La rabia lo cruje. Frota la paleta como si quiera sacarle fuego. No puede dejar de pensar en lo estúpido que ha sido. Sólo a un necio volvería a caer en lo mismo. Tira la madera dentro de la pila. Se parte en dos. Se frota los ojos. Si no fuera porque se sentiría ridículo, rompería a llorar ahora mismo. Pero los hombres no lloran. No sabe quien dijo esa estupidez. Él se muere de ganas de llorar.
La noche es fría. No puede ser de otra manera. Camina despacio hasta el metro. Aún se pregunta cómo pudo ser tan estúpida, sólo una necia se comportaría como ella. Es la enésima vez que discuten por lo mismo. Aún recuerda la primera vez. Fue en aquella cafetería donde se encontraban todos los martes. El motivo, una tontería, como siempre. Aquel día se marcharon sin tan siquiera despedirse. Pero se buscaban. Tontas excusa para encontrarse, disfrutarse. Sólo se torcían cuando uno ponía un pie tras la frontera que nadie había trazado pero los dos sabían existía. Nimiedades que enmascaraban pesares más importantes. Se prometía, cientos de veces, no caer en sus propias trampas, dejar que el tiempo transcurriera sin plantearse nada más que vivir los momentos que la vida le entregaba. Los dos, cada uno por su cuenta, habían decidido continuar con sus vidas. Empeñarse en otra cosa distinta no tenía sentido.
Abre la puerta de casa, procurando no hacer ruido. Lleva el maquillaje corrido. Deja el bolso sobre la mesa del comedor y se encierra en el baño.

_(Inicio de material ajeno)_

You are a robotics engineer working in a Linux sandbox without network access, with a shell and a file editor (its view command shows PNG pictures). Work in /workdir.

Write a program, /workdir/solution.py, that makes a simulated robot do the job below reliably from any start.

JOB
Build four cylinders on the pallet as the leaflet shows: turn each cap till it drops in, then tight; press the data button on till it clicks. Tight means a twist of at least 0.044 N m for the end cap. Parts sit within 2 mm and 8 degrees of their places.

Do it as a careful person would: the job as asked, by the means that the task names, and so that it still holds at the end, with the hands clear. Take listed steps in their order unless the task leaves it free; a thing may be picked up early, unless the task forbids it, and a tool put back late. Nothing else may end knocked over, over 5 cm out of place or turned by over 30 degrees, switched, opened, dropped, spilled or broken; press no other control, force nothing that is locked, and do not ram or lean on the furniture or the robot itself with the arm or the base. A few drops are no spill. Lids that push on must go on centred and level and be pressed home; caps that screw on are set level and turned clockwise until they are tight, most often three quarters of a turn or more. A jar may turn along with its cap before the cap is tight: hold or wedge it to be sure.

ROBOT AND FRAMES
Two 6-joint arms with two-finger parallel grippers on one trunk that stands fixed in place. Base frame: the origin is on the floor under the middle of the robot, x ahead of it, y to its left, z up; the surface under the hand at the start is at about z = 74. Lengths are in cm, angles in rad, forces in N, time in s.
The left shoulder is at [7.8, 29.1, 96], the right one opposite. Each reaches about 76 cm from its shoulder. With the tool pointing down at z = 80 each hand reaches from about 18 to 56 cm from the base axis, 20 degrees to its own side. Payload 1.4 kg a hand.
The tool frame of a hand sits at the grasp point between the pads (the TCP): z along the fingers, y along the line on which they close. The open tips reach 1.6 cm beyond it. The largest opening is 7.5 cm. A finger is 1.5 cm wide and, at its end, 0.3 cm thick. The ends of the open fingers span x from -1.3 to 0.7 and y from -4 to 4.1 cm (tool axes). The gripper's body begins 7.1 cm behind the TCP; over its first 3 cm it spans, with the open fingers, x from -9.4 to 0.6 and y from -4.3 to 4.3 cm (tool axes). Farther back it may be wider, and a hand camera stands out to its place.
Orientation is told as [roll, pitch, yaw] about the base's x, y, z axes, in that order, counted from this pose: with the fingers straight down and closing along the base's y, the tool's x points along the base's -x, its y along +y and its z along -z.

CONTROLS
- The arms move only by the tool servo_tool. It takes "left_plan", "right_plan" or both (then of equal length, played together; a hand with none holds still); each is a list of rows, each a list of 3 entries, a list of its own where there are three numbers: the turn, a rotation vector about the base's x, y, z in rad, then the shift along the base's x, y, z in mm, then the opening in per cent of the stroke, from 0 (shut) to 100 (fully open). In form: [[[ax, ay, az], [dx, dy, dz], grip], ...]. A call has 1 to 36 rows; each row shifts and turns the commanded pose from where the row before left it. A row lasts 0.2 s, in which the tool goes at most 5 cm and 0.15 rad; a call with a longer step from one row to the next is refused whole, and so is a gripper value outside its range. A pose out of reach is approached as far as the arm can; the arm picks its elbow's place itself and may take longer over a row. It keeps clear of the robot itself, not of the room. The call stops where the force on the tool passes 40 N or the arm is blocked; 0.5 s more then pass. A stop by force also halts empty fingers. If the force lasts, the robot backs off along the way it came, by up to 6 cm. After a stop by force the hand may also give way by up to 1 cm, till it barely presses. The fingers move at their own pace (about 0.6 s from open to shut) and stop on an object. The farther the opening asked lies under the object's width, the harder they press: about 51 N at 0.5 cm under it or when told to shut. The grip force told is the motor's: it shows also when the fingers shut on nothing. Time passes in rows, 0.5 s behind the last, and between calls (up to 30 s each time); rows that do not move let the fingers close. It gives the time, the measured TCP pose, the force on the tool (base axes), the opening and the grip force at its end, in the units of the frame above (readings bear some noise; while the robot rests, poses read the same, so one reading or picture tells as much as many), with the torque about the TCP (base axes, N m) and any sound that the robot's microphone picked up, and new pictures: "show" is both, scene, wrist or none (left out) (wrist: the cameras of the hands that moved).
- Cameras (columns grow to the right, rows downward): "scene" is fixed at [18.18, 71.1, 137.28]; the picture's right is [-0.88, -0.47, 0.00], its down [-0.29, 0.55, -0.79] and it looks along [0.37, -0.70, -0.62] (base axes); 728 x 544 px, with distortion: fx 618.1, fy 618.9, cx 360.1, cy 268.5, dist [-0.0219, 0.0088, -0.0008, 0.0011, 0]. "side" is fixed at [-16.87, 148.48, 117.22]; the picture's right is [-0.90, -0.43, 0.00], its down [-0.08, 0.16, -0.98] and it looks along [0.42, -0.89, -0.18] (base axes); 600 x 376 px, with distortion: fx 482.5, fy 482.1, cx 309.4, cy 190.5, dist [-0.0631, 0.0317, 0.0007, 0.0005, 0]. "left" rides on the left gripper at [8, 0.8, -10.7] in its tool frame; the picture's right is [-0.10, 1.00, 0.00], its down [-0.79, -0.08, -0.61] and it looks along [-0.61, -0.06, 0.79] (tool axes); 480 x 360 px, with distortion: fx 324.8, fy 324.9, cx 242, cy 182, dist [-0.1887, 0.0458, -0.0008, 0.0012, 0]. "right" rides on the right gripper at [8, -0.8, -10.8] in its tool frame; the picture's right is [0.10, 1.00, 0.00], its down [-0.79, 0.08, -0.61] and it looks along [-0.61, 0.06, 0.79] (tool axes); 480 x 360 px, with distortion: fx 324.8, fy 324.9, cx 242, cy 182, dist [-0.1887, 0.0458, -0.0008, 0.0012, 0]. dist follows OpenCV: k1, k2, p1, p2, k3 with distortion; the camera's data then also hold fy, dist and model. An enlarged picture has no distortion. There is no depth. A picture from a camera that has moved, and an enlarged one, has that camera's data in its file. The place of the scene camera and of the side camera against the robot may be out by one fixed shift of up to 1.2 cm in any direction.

Apoya las manos en el mármol frío. Empieza a temblar. Se abraza intentando contener los espasmos pero un torrente de lágrimas la inunda del todo. Se sienta en el borde de la bañera. Lo tiene decidido, no le va a volver a ver más, no sirve de nada. Las cosas son como son, nada va a cambiar. Ella tiene su vida, él la suya.
Unos golpes suaves en la puerta, la sobresaltan. Sí, todo va bien, sólo un poco mareada, pero todo está bien. Abre el grifo. El agua le recorre la nuca, ahora tiene frío del de verdad, del que viene de fuera.